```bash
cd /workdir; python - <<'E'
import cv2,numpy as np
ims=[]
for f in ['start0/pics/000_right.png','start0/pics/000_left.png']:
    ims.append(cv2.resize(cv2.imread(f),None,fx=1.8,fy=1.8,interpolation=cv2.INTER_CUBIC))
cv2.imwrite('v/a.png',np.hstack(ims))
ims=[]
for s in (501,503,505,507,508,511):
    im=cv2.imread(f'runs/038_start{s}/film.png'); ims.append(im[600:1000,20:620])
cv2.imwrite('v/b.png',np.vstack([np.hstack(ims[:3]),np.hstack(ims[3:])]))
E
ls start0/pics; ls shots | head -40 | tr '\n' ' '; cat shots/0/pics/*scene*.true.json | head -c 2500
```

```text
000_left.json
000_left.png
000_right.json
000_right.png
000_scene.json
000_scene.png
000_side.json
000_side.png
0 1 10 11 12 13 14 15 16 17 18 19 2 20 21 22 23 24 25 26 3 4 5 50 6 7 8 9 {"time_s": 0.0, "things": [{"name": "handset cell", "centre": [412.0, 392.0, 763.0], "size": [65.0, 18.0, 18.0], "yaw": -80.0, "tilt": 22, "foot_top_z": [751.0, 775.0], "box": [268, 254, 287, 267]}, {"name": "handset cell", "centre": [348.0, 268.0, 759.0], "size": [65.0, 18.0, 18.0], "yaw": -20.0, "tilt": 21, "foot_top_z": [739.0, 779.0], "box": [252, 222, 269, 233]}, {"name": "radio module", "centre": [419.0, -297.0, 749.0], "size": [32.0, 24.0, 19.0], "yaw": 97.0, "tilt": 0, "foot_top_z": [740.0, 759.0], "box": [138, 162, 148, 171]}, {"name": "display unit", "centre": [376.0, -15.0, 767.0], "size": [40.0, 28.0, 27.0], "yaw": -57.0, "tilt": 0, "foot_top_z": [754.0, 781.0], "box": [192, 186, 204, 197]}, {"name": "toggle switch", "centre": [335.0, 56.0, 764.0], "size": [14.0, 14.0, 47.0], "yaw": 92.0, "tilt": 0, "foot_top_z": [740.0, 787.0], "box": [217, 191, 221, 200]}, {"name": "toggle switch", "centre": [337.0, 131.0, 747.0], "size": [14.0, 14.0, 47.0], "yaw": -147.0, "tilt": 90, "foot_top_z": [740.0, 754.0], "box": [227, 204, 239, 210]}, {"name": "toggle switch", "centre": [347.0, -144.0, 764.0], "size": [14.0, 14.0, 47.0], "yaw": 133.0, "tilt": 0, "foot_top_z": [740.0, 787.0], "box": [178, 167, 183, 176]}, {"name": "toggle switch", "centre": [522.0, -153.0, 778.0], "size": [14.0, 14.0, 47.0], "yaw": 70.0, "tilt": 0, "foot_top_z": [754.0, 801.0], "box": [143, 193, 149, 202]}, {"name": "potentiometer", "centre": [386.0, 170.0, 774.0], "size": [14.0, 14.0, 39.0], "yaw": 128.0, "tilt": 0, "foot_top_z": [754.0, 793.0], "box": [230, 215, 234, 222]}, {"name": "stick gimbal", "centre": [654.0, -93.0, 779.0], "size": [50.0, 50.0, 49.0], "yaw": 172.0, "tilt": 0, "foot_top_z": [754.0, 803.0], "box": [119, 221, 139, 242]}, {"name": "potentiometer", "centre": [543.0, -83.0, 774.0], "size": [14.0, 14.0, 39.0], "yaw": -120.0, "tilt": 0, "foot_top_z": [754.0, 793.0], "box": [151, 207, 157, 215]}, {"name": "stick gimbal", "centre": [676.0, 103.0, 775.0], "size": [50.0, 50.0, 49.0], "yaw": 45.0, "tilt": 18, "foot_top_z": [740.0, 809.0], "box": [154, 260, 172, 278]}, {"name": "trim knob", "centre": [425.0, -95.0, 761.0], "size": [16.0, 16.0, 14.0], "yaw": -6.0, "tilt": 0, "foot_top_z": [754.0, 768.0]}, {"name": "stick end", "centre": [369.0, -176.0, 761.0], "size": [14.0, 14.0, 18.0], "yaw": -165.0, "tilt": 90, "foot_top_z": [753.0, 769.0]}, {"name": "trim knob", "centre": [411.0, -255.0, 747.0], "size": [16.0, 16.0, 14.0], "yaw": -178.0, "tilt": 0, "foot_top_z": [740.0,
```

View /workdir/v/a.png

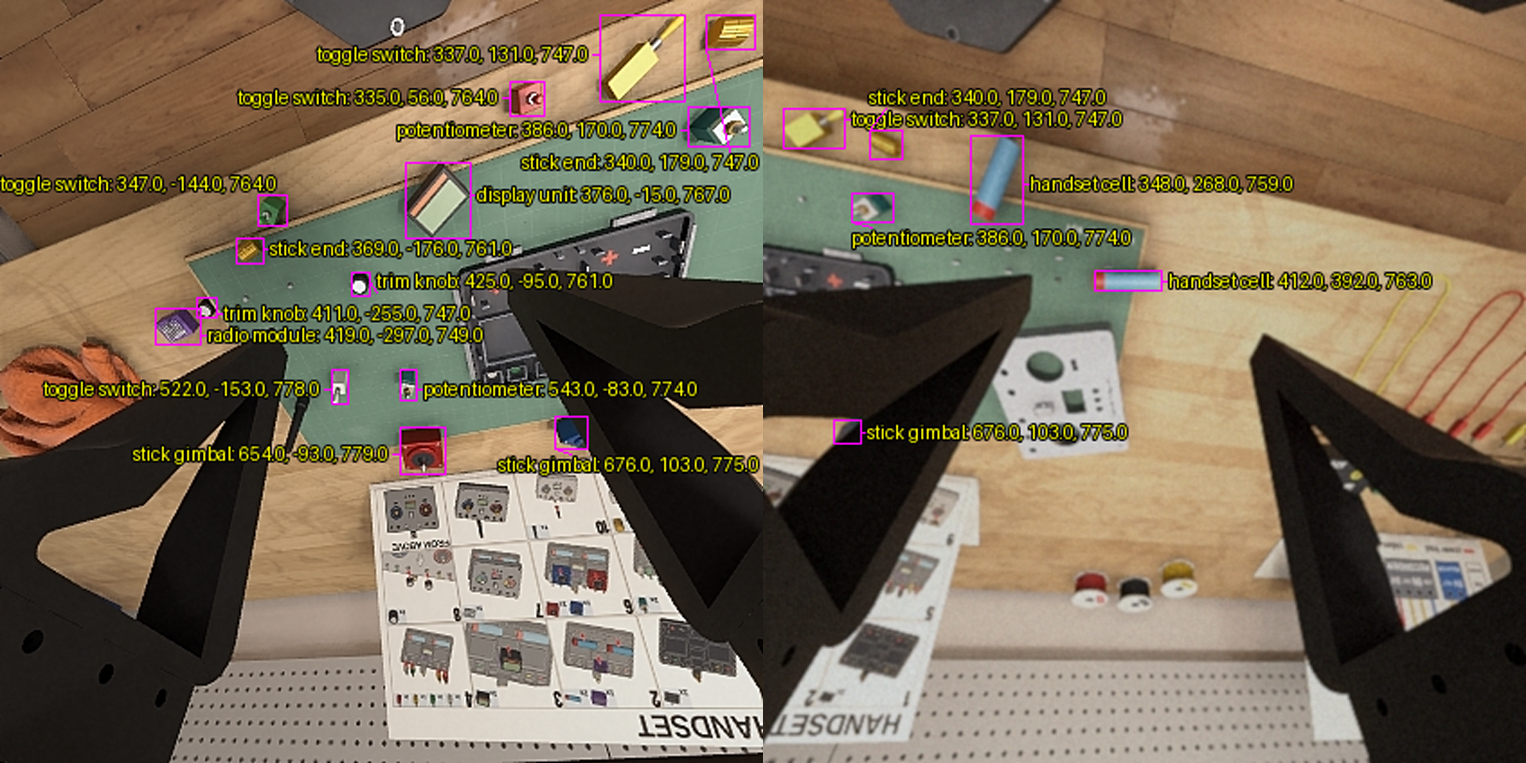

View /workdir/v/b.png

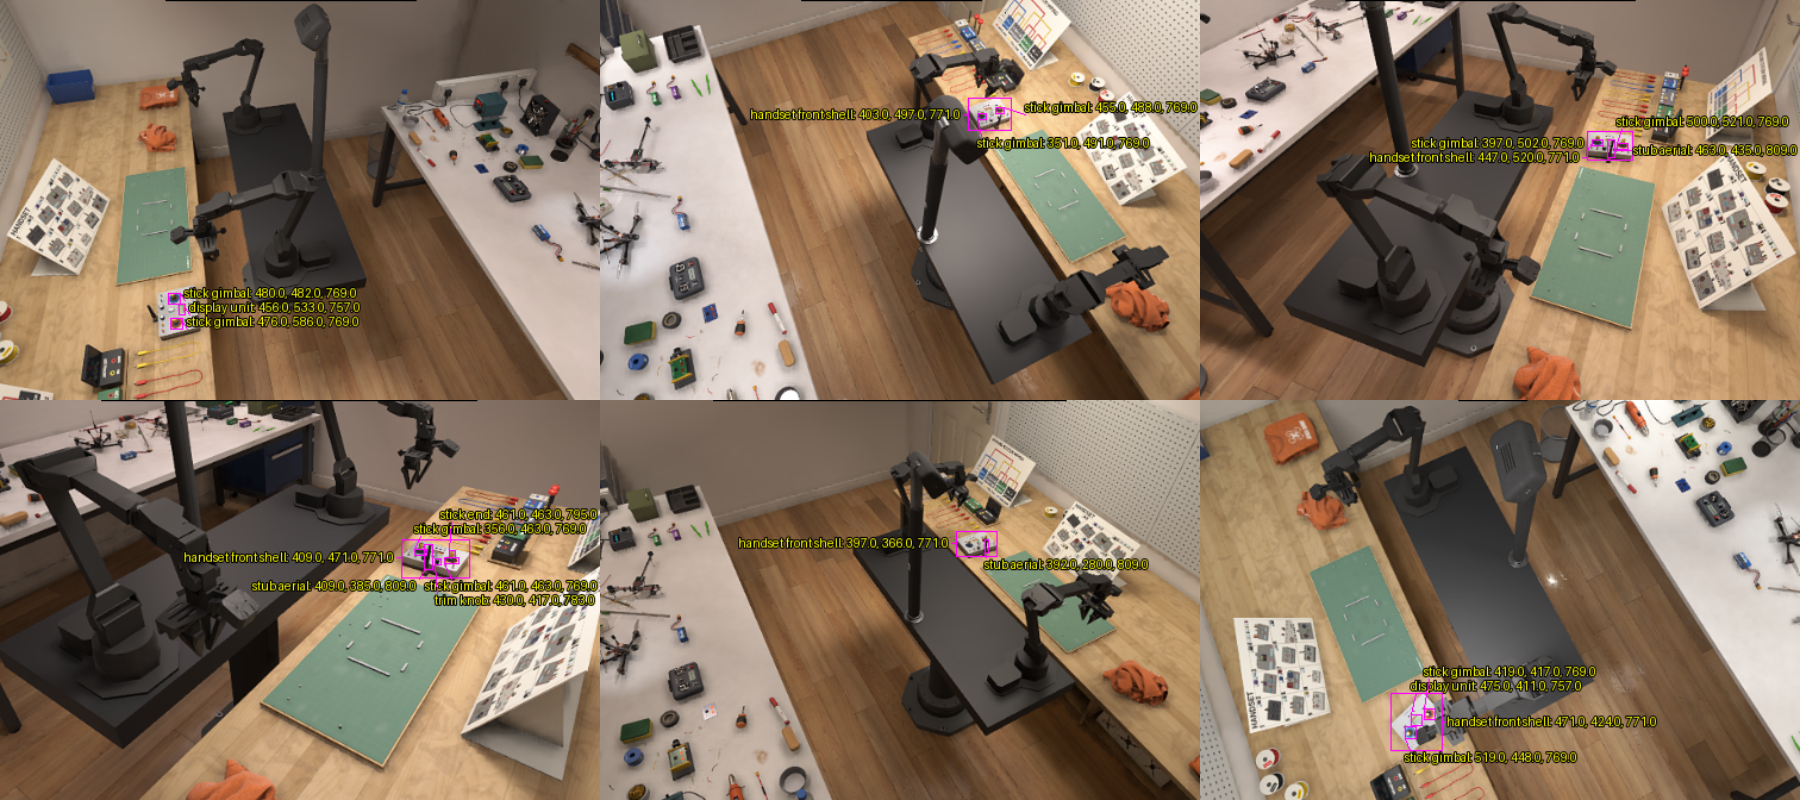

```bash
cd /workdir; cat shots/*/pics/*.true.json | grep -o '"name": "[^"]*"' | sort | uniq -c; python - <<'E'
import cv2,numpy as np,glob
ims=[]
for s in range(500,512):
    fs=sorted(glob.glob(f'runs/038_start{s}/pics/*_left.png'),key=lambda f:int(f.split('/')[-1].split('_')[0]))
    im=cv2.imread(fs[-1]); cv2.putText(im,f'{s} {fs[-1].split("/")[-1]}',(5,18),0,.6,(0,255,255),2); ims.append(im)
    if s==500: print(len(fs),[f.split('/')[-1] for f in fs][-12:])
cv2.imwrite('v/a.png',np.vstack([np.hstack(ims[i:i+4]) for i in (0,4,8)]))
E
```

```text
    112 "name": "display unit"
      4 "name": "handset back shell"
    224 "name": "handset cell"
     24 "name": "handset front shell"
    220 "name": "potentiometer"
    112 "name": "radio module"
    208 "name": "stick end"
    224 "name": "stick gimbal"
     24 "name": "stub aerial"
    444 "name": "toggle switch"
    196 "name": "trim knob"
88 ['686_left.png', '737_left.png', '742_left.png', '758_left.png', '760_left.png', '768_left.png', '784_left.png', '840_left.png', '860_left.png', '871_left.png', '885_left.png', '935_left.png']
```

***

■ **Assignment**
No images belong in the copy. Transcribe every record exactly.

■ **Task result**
```bash
cd /workdir; python - <<'E'
import cv2,numpy as np
ims=[]
for f in ['start0/pics/000_right.png','start0/pics/000_left.png']:
    ims.append(cv2.resize(cv2.imread(f),None,fx=1.8,fy=1.8,interpolation=cv2.INTER_CUBIC))
cv2.imwrite('v/a.png',np.hstack(ims))
ims=[]
for s in (501,503,505,507,508,511):
    im=cv2.imread(f'runs/038_start{s}/film.png'); ims.append(im[600:1000,20:620])
cv2.imwrite('v/b.png',np.vstack([np.hstack(ims[:3]),np.hstack(ims[3:])]))
E
ls start0/pics; ls shots | head -40 | tr '\n' ' '; cat shots/0/pics/*scene*.true.json | head -c 2500
```

```text
000_left.json
000_left.png
000_right.json
000_right.png
000_scene.json
000_scene.png
000_side.json
000_side.png
0 1 10 11 12 13 14 15 16 17 18 19 2 20 21 22 23 24 25 26 3 4 5 50 6 7 8 9 {"time_s": 0.0, "things": [{"name": "handset cell", "centre": [412.0, 392.0, 763.0], "size": [65.0, 18.0, 18.0], "yaw": -80.0, "tilt": 22, "foot_top_z": [751.0, 775.0], "box": [268, 254, 287, 267]}, {"name": "handset cell", "centre": [348.0, 268.0, 759.0], "size": [65.0, 18.0, 18.0], "yaw": -20.0, "tilt": 21, "foot_top_z": [739.0, 779.0], "box": [252, 222, 269, 233]}, {"name": "radio module", "centre": [419.0, -297.0, 749.0], "size": [32.0, 24.0, 19.0], "yaw": 97.0, "tilt": 0, "foot_top_z": [740.0, 759.0], "box": [138, 162, 148, 171]}, {"name": "display unit", "centre": [376.0, -15.0, 767.0], "size": [40.0, 28.0, 27.0], "yaw": -57.0, "tilt": 0, "foot_top_z": [754.0, 781.0], "box": [192, 186, 204, 197]}, {"name": "toggle switch", "centre": [335.0, 56.0, 764.0], "size": [14.0, 14.0, 47.0], "yaw": 92.0, "tilt": 0, "foot_top_z": [740.0, 787.0], "box": [217, 191, 221, 200]}, {"name": "toggle switch", "centre": [337.0, 131.0, 747.0], "size": [14.0, 14.0, 47.0], "yaw": -147.0, "tilt": 90, "foot_top_z": [740.0, 754.0], "box": [227, 204, 239, 210]}, {"name": "toggle switch", "centre": [347.0, -144.0, 764.0], "size": [14.0, 14.0, 47.0], "yaw": 133.0, "tilt": 0, "foot_top_z": [740.0, 787.0], "box": [178, 167, 183, 176]}, {"name": "toggle switch", "centre": [522.0, -153.0, 778.0], "size": [14.0, 14.0, 47.0], "yaw": 70.0, "tilt": 0, "foot_top_z": [754.0, 801.0], "box": [143, 193, 149, 202]}, {"name": "potentiometer", "centre": [386.0, 170.0, 774.0], "size": [14.0, 14.0, 39.0], "yaw": 128.0, "tilt": 0, "foot_top_z": [754.0, 793.0], "box": [230, 215, 234, 222]}, {"name": "stick gimbal", "centre": [654.0, -93.0, 779.0], "size": [50.0, 50.0, 49.0], "yaw": 172.0, "tilt": 0, "foot_top_z": [754.0, 803.0], "box": [119, 221, 139, 242]}, {"name": "potentiometer", "centre": [543.0, -83.0, 774.0], "size": [14.0, 14.0, 39.0], "yaw": -120.0, "tilt": 0, "foot_top_z": [754.0, 793.0], "box": [151, 207, 157, 215]}, {"name": "stick gimbal", "centre": [676.0, 103.0, 775.0], "size": [50.0, 50.0, 49.0], "yaw": 45.0, "tilt": 18, "foot_top_z": [740.0, 809.0], "box": [154, 260, 172, 278]}, {"name": "trim knob", "centre": [425.0, -95.0, 761.0], "size": [16.0, 16.0, 14.0], "yaw": -6.0, "tilt": 0, "foot_top_z": [754.0, 768.0]}, {"name": "stick end", "centre": [369.0, -176.0, 761.0], "size": [14.0, 14.0, 18.0], "yaw": -165.0, "tilt": 90, "foot_top_z": [753.0, 769.0]}, {"name": "trim knob", "centre": [411.0, -255.0, 747.0], "size": [16.0, 16.0, 14.0], "yaw": -178.0, "tilt": 0, "foot_top_z": [740.0,
```

View /workdir/v/a.png


View /workdir/v/b.png


```bash
cd /workdir; cat shots/*/pics/*.true.json | grep -o '"name": "[^"]*"' | sort | uniq -c; python - <<'E'
import cv2,numpy as np,glob
ims=[]
for s in range(500,512):
    fs=sorted(glob.glob(f'runs/038_start{s}/pics/*_left.png'),key=lambda f:int(f.split('/')[-1].split('_')[0]))
    im=cv2.imread(fs[-1]); cv2.putText(im,f'{s} {fs[-1].split("/")[-1]}',(5,18),0,.6,(0,255,255),2); ims.append(im)
    if s==500: print(len(fs),[f.split('/')[-1] for f in fs][-12:])
cv2.imwrite('v/a.png',np.vstack([np.hstack(ims[i:i+4]) for i in (0,4,8)]))
E
```

```text
    112 "name": "display unit"
      4 "name": "handset back shell"
    224 "name": "handset cell"
     24 "name": "handset front shell"
    220 "name": "potentiometer"
    112 "name": "radio module"
    208 "name": "stick end"
    224 "name": "stick gimbal"
     24 "name": "stub aerial"
    444 "name": "toggle switch"
    196 "name": "trim knob"
88 ['686_left.png', '737_left.png', '742_left.png', '758_left.png', '760_left.png', '768_left.png', '784_left.png', '840_left.png', '860_left.png', '871_left.png', '885_left.png', '935_left.png']
```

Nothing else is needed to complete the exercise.